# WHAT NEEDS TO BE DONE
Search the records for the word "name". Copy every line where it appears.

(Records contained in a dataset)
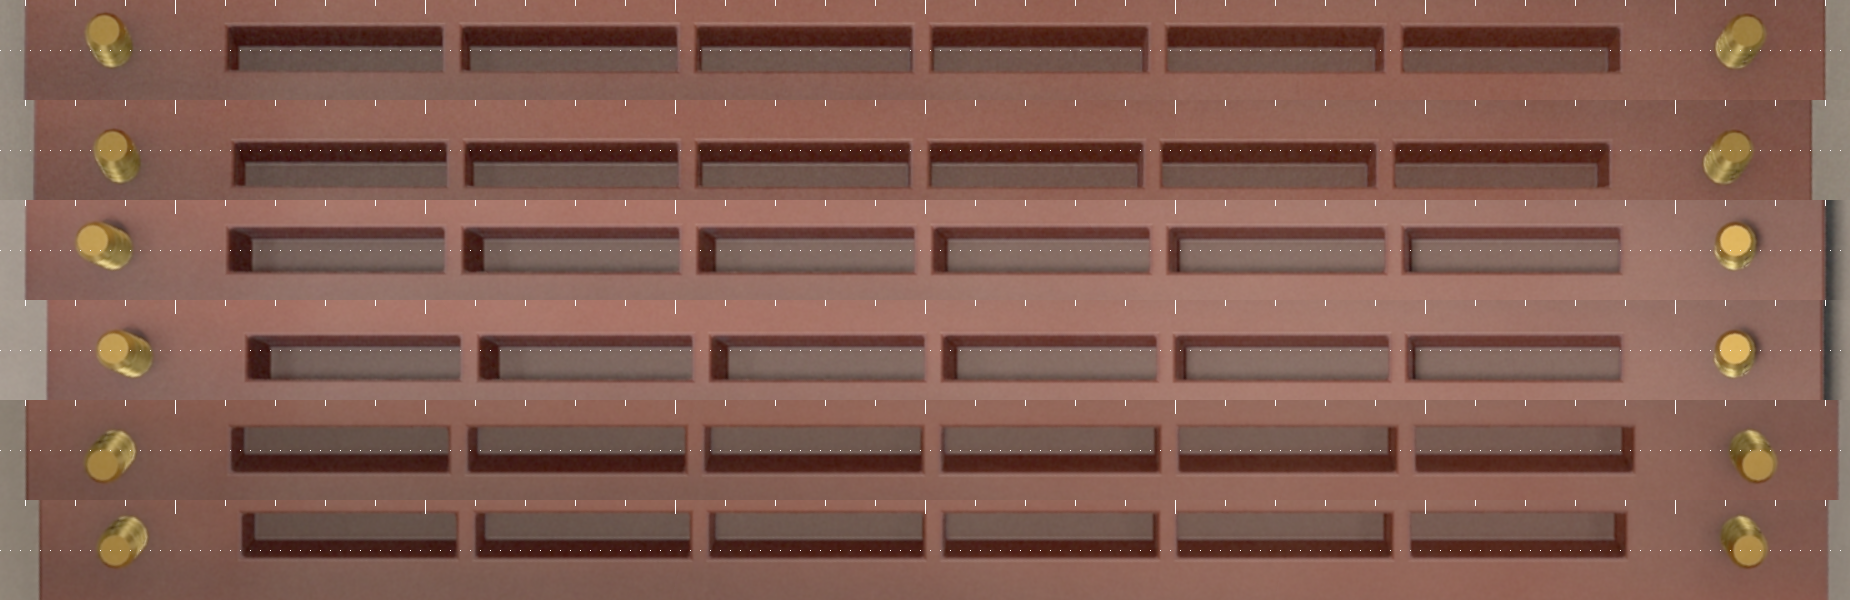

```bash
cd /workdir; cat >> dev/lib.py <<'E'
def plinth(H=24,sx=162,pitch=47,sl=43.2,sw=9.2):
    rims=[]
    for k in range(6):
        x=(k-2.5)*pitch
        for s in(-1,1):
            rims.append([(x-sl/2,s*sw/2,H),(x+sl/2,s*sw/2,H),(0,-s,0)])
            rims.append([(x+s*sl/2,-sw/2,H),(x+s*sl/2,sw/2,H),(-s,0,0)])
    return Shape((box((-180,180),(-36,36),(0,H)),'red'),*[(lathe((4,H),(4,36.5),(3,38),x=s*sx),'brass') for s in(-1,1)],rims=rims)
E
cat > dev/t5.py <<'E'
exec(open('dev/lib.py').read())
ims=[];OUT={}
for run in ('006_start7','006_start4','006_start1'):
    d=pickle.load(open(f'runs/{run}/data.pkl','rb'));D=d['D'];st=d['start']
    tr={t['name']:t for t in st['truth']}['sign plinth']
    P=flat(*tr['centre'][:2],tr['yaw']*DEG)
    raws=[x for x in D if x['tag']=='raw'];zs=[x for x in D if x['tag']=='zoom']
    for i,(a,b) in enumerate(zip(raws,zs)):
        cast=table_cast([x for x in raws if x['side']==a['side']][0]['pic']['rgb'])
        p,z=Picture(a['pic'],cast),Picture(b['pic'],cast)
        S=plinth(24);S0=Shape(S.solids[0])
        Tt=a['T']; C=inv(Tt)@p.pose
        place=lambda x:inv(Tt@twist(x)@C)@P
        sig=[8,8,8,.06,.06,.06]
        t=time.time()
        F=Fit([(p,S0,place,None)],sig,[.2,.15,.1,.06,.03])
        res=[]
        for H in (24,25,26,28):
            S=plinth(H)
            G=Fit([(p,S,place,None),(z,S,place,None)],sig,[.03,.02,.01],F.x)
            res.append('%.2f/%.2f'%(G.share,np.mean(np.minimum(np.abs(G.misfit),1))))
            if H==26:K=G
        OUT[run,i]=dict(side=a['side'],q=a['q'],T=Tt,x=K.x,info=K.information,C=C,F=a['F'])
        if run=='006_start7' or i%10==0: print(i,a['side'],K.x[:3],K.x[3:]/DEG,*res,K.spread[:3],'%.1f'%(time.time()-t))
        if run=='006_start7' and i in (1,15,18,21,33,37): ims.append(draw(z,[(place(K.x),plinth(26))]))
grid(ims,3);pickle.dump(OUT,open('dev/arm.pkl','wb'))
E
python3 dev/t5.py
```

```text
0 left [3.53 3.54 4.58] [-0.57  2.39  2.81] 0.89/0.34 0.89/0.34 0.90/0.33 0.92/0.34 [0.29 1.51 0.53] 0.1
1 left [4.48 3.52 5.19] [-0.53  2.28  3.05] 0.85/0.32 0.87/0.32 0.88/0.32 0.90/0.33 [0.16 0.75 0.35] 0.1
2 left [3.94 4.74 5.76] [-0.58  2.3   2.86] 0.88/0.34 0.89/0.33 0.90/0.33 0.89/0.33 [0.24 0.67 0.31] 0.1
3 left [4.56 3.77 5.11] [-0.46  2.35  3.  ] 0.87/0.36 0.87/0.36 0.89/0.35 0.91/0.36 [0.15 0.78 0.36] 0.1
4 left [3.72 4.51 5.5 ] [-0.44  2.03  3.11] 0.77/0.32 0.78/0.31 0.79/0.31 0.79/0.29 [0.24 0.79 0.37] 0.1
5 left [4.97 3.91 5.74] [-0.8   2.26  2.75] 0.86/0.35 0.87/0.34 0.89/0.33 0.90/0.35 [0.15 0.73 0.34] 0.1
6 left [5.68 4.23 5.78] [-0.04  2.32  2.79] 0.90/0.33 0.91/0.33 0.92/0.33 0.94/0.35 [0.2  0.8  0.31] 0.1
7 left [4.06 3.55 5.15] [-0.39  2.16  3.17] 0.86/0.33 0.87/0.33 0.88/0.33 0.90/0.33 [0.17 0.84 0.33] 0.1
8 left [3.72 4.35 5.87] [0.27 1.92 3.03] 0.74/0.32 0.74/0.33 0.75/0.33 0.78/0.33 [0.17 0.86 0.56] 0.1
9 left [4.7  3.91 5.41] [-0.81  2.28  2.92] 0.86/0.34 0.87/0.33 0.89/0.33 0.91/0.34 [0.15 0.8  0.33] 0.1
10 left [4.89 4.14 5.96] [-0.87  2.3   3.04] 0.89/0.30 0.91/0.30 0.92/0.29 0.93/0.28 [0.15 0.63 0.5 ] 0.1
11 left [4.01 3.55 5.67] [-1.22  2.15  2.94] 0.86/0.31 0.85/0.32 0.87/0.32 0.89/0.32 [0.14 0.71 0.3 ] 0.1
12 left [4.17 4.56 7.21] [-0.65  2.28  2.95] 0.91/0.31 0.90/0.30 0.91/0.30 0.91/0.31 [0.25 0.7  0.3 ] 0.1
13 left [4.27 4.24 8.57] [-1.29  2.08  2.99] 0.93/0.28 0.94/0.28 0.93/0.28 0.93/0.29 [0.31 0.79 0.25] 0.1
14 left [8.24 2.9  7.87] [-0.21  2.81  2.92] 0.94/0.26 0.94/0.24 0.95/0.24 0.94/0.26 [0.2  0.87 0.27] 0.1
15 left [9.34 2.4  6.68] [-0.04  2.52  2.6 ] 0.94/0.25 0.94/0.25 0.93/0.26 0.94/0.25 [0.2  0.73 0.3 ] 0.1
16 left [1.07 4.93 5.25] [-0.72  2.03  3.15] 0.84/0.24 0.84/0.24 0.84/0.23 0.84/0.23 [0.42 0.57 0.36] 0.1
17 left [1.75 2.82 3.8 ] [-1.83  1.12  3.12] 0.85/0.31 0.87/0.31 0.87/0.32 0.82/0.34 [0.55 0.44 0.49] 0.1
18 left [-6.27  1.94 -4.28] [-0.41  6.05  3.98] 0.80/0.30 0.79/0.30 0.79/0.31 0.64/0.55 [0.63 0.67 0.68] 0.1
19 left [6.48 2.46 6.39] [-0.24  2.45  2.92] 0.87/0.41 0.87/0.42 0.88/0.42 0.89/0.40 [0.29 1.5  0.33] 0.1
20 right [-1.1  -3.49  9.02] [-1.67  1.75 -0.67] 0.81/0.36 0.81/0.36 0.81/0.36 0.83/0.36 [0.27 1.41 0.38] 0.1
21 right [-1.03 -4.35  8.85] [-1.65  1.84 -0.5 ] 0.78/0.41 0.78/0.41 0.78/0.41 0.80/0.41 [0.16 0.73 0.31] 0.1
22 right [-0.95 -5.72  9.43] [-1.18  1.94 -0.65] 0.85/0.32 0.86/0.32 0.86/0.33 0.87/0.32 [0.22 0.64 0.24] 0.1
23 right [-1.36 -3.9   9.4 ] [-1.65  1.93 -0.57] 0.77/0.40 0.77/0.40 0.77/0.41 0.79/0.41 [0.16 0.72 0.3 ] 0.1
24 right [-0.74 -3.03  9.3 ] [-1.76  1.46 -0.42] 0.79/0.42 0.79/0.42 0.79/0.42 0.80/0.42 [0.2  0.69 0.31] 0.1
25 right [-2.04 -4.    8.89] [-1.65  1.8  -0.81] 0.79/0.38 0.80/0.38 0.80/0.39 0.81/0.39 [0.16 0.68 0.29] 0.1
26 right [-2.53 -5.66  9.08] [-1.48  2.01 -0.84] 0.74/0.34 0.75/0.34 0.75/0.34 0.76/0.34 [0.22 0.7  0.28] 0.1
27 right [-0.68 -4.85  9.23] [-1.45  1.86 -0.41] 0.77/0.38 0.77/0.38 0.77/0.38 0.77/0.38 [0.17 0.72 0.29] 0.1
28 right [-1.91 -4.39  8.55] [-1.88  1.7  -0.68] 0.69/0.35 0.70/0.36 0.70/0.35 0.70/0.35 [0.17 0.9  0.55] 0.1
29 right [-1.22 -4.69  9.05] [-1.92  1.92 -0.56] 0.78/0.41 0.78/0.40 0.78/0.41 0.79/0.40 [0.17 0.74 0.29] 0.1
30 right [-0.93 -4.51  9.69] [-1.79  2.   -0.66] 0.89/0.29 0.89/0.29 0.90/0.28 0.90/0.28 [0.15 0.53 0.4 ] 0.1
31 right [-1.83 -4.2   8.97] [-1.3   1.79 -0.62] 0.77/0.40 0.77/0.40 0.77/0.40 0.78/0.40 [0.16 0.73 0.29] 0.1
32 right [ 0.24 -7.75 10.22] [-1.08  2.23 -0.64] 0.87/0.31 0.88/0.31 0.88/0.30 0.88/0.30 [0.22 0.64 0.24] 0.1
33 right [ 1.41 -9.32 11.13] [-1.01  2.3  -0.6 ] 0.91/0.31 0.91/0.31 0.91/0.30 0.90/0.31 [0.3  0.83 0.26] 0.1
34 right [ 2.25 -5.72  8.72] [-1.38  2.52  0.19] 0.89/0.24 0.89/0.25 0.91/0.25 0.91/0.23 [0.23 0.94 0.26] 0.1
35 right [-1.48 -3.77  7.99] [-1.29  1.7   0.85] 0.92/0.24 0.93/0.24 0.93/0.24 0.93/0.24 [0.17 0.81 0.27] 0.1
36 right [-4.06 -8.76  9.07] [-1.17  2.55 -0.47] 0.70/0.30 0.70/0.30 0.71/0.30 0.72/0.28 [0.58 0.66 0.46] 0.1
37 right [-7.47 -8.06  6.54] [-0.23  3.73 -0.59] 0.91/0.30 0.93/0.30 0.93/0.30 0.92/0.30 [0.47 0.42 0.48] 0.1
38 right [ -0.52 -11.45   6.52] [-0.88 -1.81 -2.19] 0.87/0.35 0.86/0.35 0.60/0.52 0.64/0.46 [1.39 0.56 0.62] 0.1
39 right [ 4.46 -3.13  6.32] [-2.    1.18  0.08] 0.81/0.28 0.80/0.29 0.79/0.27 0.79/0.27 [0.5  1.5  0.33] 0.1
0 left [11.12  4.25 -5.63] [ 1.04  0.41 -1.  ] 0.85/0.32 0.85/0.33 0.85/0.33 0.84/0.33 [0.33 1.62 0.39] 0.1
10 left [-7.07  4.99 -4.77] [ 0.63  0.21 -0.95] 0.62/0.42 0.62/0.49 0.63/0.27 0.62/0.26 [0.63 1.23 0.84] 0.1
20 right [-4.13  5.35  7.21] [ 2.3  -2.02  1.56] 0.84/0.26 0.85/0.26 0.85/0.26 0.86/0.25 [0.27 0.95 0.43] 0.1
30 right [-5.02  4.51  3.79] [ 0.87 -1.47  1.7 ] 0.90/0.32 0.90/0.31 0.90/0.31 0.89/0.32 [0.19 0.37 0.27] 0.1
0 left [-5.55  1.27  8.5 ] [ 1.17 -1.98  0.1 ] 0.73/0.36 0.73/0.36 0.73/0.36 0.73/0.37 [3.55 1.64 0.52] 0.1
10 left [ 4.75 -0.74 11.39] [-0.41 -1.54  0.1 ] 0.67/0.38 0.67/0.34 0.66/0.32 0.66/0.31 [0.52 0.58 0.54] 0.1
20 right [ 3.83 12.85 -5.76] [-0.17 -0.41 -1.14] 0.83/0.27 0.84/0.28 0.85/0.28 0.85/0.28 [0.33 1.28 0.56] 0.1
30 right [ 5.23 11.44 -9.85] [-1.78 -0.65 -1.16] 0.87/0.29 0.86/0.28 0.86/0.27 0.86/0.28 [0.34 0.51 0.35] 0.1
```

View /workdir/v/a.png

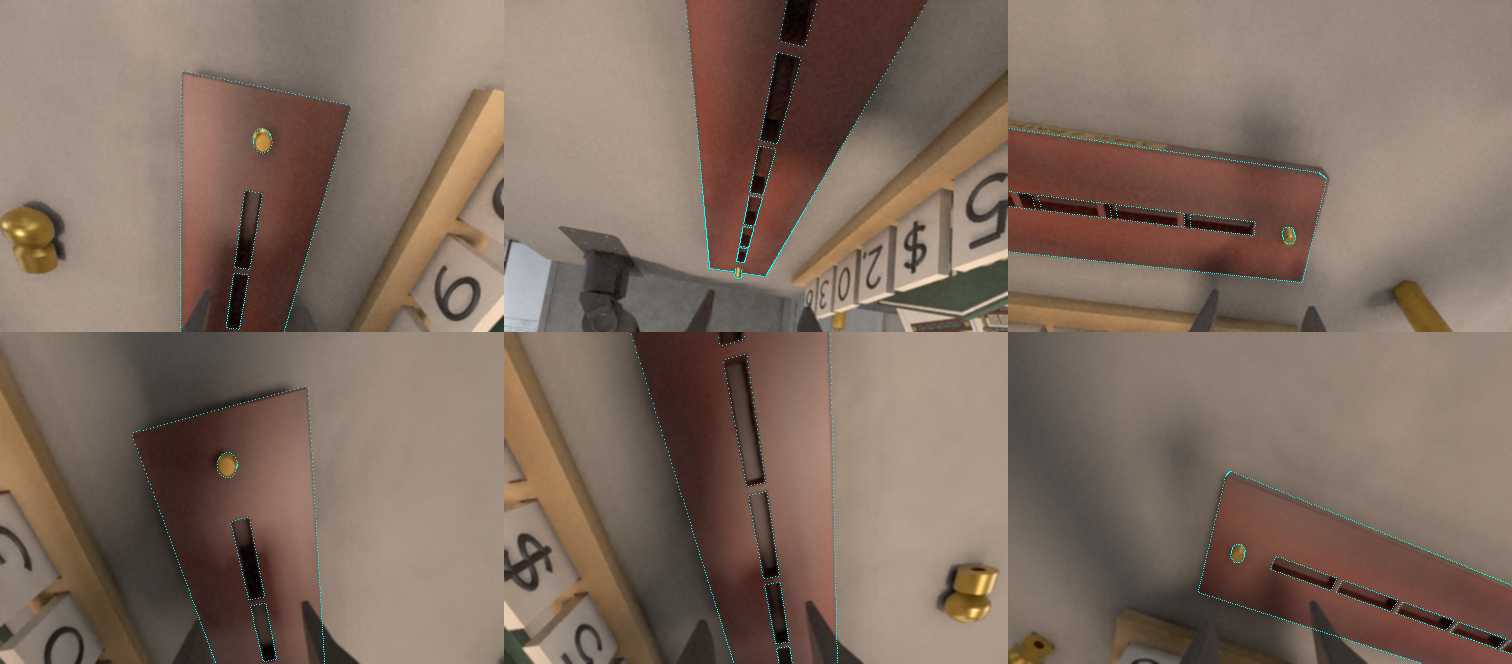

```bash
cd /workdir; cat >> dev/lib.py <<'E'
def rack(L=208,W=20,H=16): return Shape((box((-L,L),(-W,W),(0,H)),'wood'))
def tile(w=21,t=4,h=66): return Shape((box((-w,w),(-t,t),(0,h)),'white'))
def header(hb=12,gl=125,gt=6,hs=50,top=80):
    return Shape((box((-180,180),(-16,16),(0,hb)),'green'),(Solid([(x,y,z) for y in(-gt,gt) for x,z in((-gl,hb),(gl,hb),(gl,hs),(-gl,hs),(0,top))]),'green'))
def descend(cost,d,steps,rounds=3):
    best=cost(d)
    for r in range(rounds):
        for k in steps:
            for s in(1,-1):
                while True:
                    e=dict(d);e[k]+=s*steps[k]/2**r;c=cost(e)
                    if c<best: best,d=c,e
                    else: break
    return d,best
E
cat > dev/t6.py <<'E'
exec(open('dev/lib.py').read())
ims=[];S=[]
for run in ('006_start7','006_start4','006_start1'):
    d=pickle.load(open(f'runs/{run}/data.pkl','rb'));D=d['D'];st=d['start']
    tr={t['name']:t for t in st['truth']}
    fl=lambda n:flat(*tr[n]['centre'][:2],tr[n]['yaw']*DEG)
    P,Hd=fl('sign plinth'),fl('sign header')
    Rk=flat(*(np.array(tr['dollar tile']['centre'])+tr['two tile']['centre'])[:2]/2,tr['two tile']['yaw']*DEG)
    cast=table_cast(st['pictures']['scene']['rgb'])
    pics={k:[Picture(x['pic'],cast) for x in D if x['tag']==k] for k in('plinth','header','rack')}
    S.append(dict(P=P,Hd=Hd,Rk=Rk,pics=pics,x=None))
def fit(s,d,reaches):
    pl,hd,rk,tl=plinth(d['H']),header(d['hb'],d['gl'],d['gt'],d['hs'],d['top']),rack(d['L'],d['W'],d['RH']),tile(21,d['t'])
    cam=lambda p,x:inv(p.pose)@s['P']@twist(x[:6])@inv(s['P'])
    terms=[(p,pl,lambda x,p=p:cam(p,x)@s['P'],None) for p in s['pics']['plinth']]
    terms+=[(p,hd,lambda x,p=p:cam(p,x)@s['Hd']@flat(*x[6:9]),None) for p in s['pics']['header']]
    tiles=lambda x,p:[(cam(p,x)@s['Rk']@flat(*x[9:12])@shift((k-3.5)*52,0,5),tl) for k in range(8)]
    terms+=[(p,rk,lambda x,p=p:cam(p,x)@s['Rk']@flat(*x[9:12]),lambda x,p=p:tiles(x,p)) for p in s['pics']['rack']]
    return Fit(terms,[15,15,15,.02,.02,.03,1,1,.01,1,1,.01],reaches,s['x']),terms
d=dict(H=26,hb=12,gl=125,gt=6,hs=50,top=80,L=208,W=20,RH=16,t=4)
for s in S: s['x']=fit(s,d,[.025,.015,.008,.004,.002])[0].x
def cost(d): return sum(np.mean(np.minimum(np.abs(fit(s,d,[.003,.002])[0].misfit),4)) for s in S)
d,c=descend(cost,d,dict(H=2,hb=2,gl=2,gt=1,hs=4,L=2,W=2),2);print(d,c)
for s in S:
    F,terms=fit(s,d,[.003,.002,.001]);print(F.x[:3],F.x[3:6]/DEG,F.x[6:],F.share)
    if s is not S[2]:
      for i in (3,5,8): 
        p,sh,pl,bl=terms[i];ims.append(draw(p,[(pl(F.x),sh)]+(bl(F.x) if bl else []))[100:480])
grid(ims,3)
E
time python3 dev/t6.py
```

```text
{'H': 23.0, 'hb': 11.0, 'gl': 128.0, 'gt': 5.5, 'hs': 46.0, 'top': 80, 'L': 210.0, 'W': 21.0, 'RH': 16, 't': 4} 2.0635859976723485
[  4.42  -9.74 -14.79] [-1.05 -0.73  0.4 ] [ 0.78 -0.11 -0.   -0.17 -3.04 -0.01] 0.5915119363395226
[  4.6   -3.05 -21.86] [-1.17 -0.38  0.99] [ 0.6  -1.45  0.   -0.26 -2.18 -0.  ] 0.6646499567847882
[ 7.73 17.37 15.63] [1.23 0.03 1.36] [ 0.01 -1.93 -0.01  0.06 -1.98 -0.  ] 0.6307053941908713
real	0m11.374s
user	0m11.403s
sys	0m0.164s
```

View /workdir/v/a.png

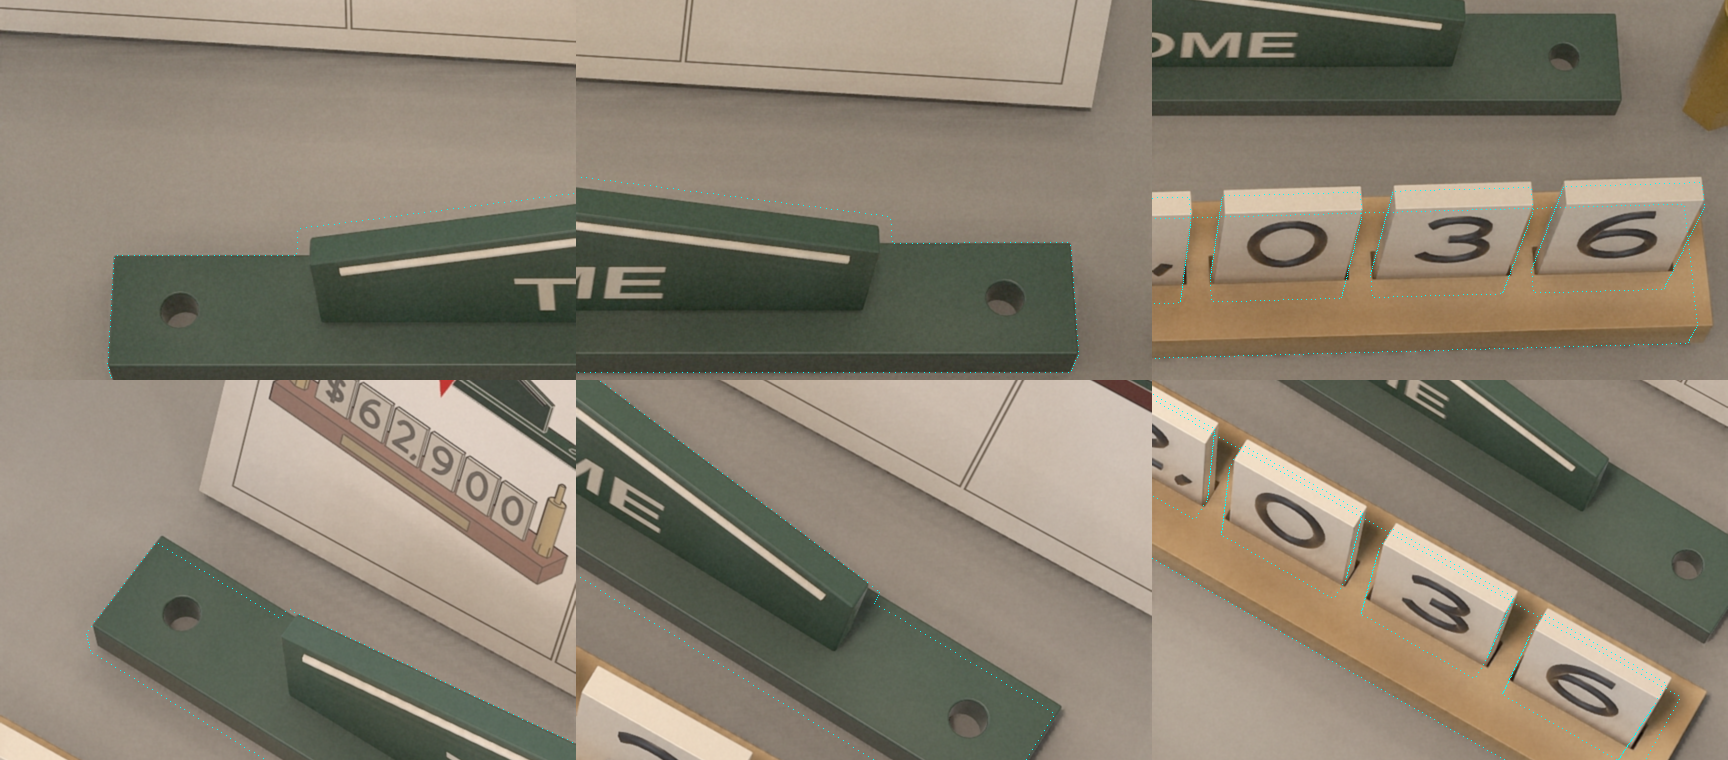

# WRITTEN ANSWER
    tr={t['name']:t for t in st['truth']}['sign plinth']
    tr={t['name']:t for t in st['truth']}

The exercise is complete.